Este é um dos lemas da ainda recente Associação Quatro Corações, que nasceu no cenário de grande incerteza e medo social que a pandemia trouxe consigo. Com quatro pilares de intervenção por excelência – resposta alimentar, saúde, educação e alojamento – foi uma das vencedoras do prémio nacional Caixa Social 2021, o qual distingue e apoia o trabalho desenvolvido por entidades do terceiro sector. Em entrevista ao VER, Hélder Martins, presidente, e Jorge Andrade, membro da Antena de Cascais da associação em causa, dão o conhecer o trabalho já realizado e os seus planos para o futuro
POR HELENA OLIVEIRA

A Associação Quatro Corações surgiu já em plena crise pandémica, com sede em Castelo Branco. Quais as principais motivações que vos levaram a criar esta associação e como foram os primeiros passos/projectos no terreno?
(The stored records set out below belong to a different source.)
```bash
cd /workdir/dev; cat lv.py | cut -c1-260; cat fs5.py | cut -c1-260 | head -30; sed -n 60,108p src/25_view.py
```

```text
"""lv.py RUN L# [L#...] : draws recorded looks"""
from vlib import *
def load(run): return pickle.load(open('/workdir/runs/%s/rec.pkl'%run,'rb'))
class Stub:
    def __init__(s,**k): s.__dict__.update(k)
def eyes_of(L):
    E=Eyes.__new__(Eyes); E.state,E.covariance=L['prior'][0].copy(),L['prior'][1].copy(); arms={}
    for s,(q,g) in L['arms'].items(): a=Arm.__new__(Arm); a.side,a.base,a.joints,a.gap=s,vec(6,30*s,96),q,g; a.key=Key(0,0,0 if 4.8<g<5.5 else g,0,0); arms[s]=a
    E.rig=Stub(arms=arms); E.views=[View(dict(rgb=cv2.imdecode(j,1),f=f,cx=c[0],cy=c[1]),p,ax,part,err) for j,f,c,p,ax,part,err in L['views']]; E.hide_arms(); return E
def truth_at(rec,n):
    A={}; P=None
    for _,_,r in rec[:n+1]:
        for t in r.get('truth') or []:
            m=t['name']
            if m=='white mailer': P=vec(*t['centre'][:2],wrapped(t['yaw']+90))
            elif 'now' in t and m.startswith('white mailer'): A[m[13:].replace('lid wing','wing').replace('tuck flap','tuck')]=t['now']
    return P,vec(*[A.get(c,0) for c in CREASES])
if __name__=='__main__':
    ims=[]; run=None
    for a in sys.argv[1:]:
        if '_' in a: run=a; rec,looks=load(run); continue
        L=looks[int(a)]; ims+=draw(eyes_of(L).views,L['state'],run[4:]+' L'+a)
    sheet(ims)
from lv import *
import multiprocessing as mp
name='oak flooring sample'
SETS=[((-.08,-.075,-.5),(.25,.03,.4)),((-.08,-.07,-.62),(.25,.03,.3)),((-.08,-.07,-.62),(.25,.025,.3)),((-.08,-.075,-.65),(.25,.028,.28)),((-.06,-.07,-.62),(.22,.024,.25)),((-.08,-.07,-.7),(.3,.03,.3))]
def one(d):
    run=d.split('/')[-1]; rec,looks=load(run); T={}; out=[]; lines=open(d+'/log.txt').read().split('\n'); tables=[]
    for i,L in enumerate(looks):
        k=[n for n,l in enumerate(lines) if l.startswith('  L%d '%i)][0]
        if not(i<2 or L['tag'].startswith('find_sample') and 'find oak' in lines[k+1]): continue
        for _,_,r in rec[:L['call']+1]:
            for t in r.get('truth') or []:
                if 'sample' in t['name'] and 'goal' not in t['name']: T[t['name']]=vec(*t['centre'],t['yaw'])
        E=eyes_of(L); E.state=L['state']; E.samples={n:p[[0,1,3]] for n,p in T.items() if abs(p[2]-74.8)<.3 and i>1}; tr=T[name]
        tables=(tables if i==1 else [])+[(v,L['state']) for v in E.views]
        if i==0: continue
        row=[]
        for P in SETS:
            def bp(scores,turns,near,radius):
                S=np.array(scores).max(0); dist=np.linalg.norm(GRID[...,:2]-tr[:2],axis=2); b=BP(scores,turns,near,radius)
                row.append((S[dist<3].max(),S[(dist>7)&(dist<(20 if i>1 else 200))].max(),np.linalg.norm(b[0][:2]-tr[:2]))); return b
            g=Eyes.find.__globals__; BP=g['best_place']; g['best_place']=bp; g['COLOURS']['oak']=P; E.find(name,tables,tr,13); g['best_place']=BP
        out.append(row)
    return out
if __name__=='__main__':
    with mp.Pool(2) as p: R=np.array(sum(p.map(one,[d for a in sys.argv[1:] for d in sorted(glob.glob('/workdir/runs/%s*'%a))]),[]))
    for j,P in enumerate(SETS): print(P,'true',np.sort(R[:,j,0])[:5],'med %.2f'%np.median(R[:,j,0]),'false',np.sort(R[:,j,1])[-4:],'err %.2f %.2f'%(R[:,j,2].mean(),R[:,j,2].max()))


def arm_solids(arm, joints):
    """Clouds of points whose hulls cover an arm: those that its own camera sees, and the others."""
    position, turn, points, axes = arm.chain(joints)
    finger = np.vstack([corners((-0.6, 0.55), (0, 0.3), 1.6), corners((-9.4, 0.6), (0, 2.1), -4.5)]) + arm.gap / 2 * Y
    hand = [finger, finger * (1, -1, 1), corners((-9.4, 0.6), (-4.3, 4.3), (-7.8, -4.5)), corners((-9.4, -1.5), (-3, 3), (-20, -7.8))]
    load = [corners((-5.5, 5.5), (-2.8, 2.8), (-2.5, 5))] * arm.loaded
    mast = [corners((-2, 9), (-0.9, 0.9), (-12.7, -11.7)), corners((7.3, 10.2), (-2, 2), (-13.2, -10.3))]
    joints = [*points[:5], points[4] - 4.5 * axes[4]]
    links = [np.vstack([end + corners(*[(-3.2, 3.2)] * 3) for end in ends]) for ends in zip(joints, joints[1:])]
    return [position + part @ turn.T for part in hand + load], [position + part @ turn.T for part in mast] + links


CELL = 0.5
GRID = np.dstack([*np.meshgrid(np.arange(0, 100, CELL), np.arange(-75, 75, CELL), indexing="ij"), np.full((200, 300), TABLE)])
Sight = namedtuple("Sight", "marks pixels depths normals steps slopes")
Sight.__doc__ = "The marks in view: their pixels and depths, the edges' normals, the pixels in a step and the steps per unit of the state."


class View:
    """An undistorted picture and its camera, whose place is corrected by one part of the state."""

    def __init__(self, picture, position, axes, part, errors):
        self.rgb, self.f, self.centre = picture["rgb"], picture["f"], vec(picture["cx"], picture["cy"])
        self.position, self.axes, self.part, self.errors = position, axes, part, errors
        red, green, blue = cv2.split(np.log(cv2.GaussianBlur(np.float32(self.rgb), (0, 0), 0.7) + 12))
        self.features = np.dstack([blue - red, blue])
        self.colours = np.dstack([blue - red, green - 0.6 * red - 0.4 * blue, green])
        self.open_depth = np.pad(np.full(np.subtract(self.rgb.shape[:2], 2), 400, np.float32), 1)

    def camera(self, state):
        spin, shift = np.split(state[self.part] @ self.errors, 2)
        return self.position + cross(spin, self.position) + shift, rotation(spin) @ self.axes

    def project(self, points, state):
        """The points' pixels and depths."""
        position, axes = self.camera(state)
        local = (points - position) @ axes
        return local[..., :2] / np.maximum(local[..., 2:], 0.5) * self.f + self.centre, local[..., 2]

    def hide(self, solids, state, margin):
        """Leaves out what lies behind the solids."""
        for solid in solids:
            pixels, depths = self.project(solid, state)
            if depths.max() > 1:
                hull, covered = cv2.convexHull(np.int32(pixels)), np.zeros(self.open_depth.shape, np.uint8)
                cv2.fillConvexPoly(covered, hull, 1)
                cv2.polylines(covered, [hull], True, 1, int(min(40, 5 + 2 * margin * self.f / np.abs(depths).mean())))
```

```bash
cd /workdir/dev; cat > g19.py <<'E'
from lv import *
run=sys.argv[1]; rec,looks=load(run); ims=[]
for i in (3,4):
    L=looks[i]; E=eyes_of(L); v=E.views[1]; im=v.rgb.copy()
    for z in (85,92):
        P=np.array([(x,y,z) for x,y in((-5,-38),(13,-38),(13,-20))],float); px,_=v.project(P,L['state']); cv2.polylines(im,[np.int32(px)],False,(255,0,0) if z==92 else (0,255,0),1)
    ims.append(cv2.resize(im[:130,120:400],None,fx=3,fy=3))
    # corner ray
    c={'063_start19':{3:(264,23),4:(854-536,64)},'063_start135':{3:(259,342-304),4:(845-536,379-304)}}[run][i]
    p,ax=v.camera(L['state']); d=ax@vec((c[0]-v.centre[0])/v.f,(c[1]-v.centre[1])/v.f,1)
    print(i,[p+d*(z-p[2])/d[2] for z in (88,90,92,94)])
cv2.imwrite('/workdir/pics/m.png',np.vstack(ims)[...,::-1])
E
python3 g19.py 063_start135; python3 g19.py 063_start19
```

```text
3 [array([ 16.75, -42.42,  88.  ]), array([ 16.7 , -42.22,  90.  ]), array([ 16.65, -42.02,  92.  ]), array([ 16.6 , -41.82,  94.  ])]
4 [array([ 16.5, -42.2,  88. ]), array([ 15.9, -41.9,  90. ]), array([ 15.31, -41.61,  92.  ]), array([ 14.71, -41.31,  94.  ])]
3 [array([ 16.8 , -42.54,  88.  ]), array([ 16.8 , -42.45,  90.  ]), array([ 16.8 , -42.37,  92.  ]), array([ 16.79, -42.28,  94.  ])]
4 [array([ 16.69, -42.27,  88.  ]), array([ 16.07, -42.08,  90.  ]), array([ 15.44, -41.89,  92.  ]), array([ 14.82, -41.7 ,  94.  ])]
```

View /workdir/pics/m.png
Existem duas expressões que norteiam a nossa VIDA: “Sonhar é a nossa Missão” e “As portas do futuro estão abertas para quem sabe empurrá-las”.

A recém-criada Associação Quatro Corações nasceu como resposta de um grupo de amigos que tem estas duas expressões no seu DNA.

Agrupa artistas, desportistas e pessoas da sociedade que, no individual e em março de 2020, não encontravam formas de apoiar as pessoas em maior dificuldade nesse momento particular de COVID 19, e que decidiram encontrar a solução dentro de um projecto colectivo.

Para tal utilizaram um guião, recorrendo ao exemplo francês da Associação “RESTOS DU COEUR”. Há mais de 30 anos, no Inverno de 1985, um grupo de amigos decidiu lançar o desafio de fornecer 300.000 refeições quentes aos mais necessitados. O resultado foi o fornecimento de mais de 3 milhões de refeições.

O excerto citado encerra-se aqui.